WASHINGTON, July 18 — On Iraq and illicit weapons, the intelligence agency that got it least wrong, it now turns out, was one of the smallest — a State Department bureau with no spies, no satellites and a reputation for contrariness.

Almost alone among intelligence agencies, this one, the Bureau of Intelligence and Research, or I.N.R., does not report to either the White House or the Pentagon. Its approach is purely analytical, so that it owes no allegiance to particular agents, imagery or intercepts.
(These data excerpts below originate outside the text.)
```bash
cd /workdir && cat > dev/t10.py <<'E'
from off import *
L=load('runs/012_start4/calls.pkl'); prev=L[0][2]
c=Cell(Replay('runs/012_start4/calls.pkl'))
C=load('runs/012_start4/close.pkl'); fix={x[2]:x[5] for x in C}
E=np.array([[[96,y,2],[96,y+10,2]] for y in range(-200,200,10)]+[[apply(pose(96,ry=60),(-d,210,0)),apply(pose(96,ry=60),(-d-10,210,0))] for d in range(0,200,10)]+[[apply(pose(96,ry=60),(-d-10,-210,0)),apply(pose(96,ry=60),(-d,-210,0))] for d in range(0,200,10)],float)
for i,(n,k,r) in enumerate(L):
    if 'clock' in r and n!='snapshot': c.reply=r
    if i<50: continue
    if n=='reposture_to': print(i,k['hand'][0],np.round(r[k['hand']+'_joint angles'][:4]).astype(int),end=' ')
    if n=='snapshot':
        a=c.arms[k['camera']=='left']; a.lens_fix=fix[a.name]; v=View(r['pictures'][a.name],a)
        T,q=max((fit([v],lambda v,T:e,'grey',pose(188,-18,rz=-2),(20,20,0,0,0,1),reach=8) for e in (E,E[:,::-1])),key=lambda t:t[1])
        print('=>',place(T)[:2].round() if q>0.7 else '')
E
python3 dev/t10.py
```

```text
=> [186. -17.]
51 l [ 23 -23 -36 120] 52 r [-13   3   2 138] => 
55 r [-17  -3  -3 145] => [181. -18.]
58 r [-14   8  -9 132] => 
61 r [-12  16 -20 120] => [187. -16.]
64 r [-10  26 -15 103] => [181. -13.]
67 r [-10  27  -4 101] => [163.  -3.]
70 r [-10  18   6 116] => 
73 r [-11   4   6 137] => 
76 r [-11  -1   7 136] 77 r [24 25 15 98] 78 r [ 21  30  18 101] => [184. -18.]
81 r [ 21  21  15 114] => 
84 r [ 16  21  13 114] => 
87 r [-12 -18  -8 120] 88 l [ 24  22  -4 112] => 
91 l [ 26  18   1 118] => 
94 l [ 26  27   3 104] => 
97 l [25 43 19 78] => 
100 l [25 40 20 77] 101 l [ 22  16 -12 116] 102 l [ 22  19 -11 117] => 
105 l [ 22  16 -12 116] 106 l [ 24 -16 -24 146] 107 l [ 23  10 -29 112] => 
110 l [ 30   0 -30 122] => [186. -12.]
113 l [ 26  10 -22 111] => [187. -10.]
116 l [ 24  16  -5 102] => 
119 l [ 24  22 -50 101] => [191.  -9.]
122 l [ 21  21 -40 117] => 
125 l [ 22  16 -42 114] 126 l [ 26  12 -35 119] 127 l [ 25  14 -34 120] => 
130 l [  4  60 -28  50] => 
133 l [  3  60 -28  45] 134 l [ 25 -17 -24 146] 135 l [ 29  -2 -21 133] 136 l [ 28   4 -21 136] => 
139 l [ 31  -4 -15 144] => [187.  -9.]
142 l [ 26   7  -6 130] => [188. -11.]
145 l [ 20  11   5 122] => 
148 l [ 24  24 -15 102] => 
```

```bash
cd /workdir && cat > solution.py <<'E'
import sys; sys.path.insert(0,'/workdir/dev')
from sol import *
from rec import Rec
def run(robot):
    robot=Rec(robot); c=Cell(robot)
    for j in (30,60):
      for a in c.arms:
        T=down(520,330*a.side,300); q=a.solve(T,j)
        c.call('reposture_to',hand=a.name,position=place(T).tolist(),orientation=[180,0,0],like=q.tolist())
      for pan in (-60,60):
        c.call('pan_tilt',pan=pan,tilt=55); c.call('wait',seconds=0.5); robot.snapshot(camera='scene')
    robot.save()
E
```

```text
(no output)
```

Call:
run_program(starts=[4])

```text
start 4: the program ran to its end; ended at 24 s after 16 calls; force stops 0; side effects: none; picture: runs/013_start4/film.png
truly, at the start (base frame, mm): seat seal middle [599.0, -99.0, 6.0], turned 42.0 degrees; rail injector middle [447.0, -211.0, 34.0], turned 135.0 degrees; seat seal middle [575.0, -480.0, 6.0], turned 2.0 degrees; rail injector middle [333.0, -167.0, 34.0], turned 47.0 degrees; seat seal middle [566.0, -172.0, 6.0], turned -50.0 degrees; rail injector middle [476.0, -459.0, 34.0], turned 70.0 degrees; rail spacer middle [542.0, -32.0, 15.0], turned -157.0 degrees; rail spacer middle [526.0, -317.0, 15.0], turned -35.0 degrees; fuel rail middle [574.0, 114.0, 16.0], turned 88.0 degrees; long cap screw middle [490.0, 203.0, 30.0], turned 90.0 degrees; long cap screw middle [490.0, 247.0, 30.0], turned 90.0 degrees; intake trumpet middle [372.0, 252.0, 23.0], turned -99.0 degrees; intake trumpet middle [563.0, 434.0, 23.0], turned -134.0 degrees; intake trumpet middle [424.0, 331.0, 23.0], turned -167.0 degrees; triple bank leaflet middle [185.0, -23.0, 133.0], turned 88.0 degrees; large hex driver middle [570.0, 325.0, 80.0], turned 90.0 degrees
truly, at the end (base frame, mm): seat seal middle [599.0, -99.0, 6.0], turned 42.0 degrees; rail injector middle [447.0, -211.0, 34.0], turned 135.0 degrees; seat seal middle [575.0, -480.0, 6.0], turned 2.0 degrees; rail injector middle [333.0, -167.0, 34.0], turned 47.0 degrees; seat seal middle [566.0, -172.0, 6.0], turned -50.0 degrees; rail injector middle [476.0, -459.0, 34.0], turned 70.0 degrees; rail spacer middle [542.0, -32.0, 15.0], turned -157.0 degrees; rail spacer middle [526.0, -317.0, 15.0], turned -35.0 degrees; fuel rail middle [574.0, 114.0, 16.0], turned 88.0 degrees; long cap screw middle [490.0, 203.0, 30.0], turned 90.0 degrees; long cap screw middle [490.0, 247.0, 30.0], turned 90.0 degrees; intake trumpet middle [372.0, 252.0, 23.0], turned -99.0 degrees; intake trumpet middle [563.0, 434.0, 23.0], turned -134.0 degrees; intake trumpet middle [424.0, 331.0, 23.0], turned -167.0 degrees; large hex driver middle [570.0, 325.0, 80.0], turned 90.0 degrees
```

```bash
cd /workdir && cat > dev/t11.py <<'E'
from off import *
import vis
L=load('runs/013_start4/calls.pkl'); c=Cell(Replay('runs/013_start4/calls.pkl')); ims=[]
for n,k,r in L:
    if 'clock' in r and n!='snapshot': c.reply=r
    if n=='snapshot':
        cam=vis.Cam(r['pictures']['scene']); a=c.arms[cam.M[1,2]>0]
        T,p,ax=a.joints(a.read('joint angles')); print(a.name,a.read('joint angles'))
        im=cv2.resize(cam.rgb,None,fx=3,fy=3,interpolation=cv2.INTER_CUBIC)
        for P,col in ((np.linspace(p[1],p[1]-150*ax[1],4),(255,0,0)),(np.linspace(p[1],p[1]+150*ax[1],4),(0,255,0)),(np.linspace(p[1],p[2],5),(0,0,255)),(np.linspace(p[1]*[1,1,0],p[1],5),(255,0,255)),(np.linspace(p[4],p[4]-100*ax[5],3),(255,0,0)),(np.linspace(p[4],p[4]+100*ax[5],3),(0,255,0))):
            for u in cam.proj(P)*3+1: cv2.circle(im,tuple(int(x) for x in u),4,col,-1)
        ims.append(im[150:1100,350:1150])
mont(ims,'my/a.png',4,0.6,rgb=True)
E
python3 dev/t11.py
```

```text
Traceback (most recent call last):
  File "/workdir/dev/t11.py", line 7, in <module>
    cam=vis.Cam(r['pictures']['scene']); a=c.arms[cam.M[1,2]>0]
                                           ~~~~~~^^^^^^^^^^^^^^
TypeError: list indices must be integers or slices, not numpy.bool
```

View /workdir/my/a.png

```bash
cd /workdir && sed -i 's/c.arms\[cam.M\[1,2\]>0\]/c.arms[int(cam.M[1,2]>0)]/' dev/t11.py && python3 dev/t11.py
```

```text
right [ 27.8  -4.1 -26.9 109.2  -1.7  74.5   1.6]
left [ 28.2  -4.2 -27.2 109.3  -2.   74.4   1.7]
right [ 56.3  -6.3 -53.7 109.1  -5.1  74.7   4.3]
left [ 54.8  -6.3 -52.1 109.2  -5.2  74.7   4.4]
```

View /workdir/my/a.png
It shuns the worst-case plans sometimes sought by military commanders.

"They are willing to take on the accepted analysis and take a second, harder look," said Alfred Cumming, a former staff director of the Senate Intelligence Committee who is now an intelligence and national security specialist at the Congressional Research Service, a branch of the Library of Congress.

With just 165 analysts, the bureau is about one-tenth the size of the Central Intelligence Agency's analytical arm. But its analysts tend to be older (most are in their 40's and 50's), more experienced and more likely to come from academic backgrounds than those at other agencies, and they are more often encouraged to devote their careers to the study of a particular issue or region.

"They have a reputation for having personnel who have skills in one specific area, as opposed to being utility infielders," said Senator Pat Roberts, Republican of Kansas and the chairman of the Senate Intelligence Committee.

That panel's otherwise scathing report on prewar intelligence on Iraq not only spared the Bureau of Intelligence and Research from most of its harsh criticisms, but also explicitly endorsed the dissent it had inserted into the National Intelligence Estimate of 2002, challenging as unsubstantiated the view of other agencies that Iraq was reconstituting its nuclear weapons program.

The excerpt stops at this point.